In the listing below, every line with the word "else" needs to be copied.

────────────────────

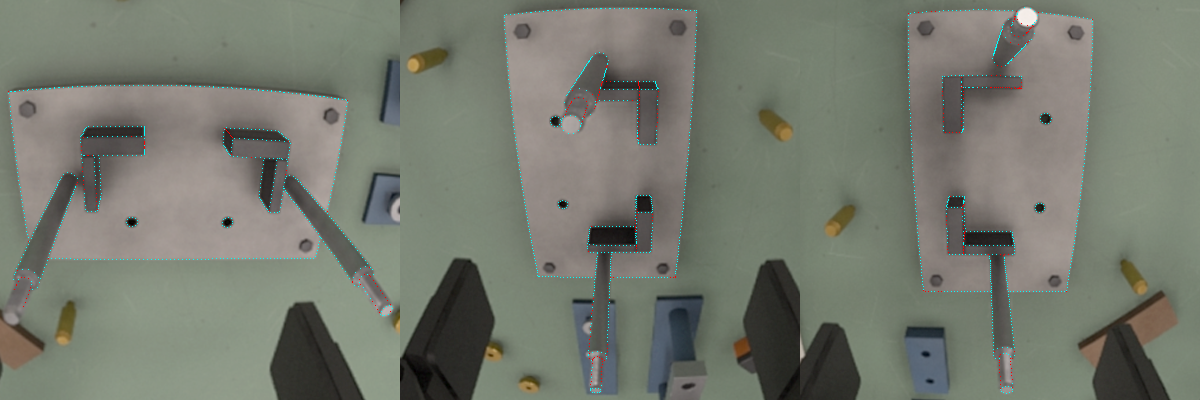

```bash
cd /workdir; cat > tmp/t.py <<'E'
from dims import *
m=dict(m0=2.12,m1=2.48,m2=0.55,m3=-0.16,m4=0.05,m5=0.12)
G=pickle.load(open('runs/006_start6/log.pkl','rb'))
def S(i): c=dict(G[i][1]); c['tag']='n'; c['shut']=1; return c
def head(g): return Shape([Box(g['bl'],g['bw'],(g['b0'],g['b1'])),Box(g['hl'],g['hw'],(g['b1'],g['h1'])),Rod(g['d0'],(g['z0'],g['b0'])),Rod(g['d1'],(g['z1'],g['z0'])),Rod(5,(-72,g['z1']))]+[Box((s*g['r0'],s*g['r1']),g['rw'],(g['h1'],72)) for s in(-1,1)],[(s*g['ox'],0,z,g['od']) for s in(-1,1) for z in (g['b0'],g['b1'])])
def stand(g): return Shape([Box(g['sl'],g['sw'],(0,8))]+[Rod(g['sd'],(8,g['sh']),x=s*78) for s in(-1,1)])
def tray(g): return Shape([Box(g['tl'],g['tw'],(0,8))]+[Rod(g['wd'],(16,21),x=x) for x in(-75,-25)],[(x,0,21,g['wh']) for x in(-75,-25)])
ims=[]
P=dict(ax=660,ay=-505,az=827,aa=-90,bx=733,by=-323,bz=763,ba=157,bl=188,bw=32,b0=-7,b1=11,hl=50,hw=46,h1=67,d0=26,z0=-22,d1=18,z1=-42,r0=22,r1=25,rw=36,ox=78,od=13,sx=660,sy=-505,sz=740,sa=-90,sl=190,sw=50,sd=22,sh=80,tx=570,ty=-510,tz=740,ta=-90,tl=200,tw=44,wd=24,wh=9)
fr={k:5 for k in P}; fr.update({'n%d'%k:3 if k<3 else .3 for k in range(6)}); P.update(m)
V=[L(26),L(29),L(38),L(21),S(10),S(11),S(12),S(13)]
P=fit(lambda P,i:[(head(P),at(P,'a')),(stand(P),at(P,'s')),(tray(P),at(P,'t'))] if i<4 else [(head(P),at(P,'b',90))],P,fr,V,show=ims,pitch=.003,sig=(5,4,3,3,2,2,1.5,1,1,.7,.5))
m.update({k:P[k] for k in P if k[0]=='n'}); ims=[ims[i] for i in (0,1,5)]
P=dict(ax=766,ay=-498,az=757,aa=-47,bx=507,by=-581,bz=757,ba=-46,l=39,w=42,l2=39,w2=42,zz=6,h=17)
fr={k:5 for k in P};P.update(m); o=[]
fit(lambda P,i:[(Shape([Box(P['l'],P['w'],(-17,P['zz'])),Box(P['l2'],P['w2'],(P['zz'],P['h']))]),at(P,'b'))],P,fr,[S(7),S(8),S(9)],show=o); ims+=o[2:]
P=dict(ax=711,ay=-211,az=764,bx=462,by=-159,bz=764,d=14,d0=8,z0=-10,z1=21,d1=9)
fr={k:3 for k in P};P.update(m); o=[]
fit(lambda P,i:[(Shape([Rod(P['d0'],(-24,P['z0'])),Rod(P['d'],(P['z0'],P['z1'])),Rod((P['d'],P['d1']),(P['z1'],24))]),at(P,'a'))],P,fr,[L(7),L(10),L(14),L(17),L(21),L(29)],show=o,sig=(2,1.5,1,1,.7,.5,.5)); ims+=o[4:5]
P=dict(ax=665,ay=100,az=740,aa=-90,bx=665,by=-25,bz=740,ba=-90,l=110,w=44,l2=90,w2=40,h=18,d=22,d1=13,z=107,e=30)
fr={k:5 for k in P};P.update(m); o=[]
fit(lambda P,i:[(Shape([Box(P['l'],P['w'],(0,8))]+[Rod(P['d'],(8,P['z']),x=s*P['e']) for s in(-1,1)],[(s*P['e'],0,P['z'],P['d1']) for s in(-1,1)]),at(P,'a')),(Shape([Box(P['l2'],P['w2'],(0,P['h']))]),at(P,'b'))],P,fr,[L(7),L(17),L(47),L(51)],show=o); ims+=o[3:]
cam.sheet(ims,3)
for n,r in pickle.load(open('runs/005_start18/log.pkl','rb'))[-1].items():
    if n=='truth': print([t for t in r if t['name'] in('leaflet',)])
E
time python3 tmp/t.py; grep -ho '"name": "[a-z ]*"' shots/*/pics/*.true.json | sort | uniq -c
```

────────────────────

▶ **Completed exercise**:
fr={k:5 for k in P}; fr.update({'n%d'%k:3 if k<3 else .3 for k in range(6)}); P.update(m)
P=fit(lambda P,i:[(head(P),at(P,'a')),(stand(P),at(P,'s')),(tray(P),at(P,'t'))] if i<4 else [(head(P),at(P,'b',90))],P,fr,V,show=ims,pitch=.003,sig=(5,4,3,3,2,2,1.5,1,1,.7,.5))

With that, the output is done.